The new processor design, called Blackwell, makes the models that power AI several times faster, the company said at the GTC conference in San Jose, California. This includes the technology development process (a stage called training) and the technology execution called inference.
China has expressed the view that it is unable to match the US’s AI progress amid major challenges.
China has expressed the view that it is unable to match the US’s AI progress amid major challenges.
Blackwell (named after David Blackwell, the first black scholar to be inducted into the National Academy of Sciences) has a tough line to emulate. Its predecessor, Hopper, fueled his Nvidia’s explosive sales by building the field of AI accelerator chips. His H100, the flagship product of that lineup, has become one of his most prized possessions in the technology world, valued at tens of thousands of dollars per chip.
This growth has also caused Nvidia’s valuation to skyrocket. It is the first chip maker to have a market capitalization of more than US$2 trillion, and is second only to Microsoft and Apple overall.
The announcement of the new chip was widely anticipated, and Nvidia’s stock price rose 79% this year through Monday’s close. As a result, it was difficult for the details of the presentation to impress investors, and the stock price fell about 1% in after-hours trading.
Huang, the Nvidia co-founder, said AI is a driver of fundamental change in the economy, and Blackwell’s chips are “the engine driving this new industrial revolution.”
Nvidia is “working with the world’s most dynamic companies to realize the potential of AI across every industry,” he said at Monday’s conference, the company’s first in-person event since the pandemic. Ta.

Blackwell also has improved ability to link with other chips and new ways to process AI-related data that speed up the process. It’s part of the next version of the company’s “superchip” lineup, and is paired with Nvidia’s central processing unit called Grace. Users will have the option of combining these products with new networking chips, some using the proprietary InfiniBand standard and others relying on the more common Ethernet protocol. Nvidia is also updating its HGX server machines with new chips.
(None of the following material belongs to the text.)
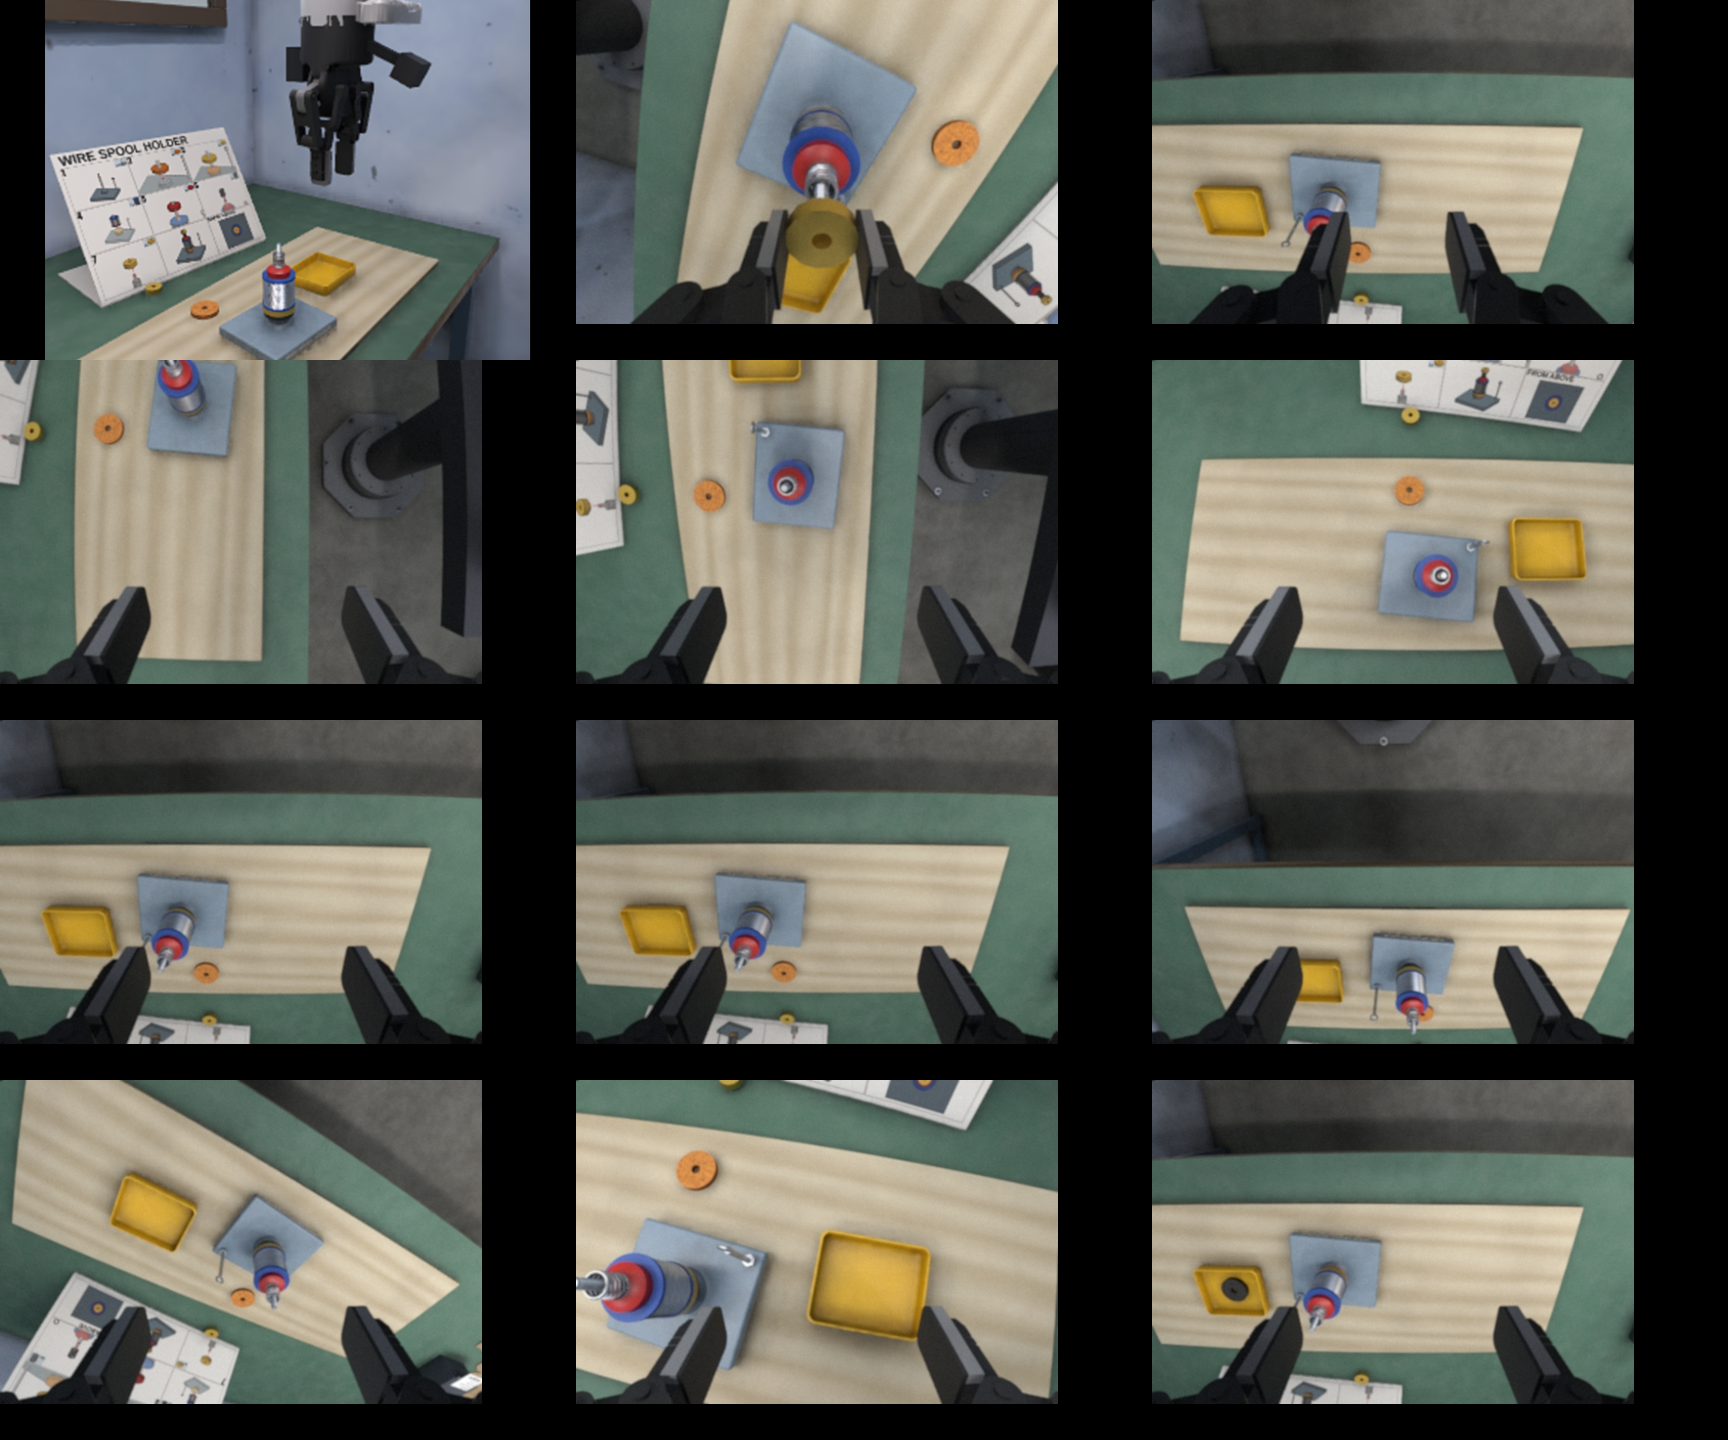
The Santa Clara, California-based company began selling graphics cards that became popular among computer gamers. Nvidia’s graphics processing units (GPUs) were ultimately able to achieve success in other areas because they could split computations into many simple tasks and process them in parallel. The technology is now gradually moving to more complex, multi-step tasks based on ever-growing datasets.
Blackwell will help drive the transition beyond relatively simple AI jobs such as voice recognition and image creation, the company said. That might mean just talking to a computer and he generates a 3D video, relying on a model with trillions of parameters.
Nvidia’s success has become heavily dependent on a handful of cloud computing giants: Amazon, Microsoft, Google, and Meta Platforms. These companies are pouring money into data centers and aiming to outsmart their rivals with new AI-related services.
Nvidia’s challenge is to spread its technology to more customers. Huang aims to achieve this by making it easier for businesses and governments to implement his AI systems using their own software, hardware, and services.
Huang’s speech kicks off a four-day GTC event dubbed “Woodstock” for AI developers. Some of the highlights of the presentation are listed below.
Huang concluded the event by bringing two robots on stage, which he said were trained with Nvidia’s simulation tools.
“In the future, everything that moves will be a robot,” he said.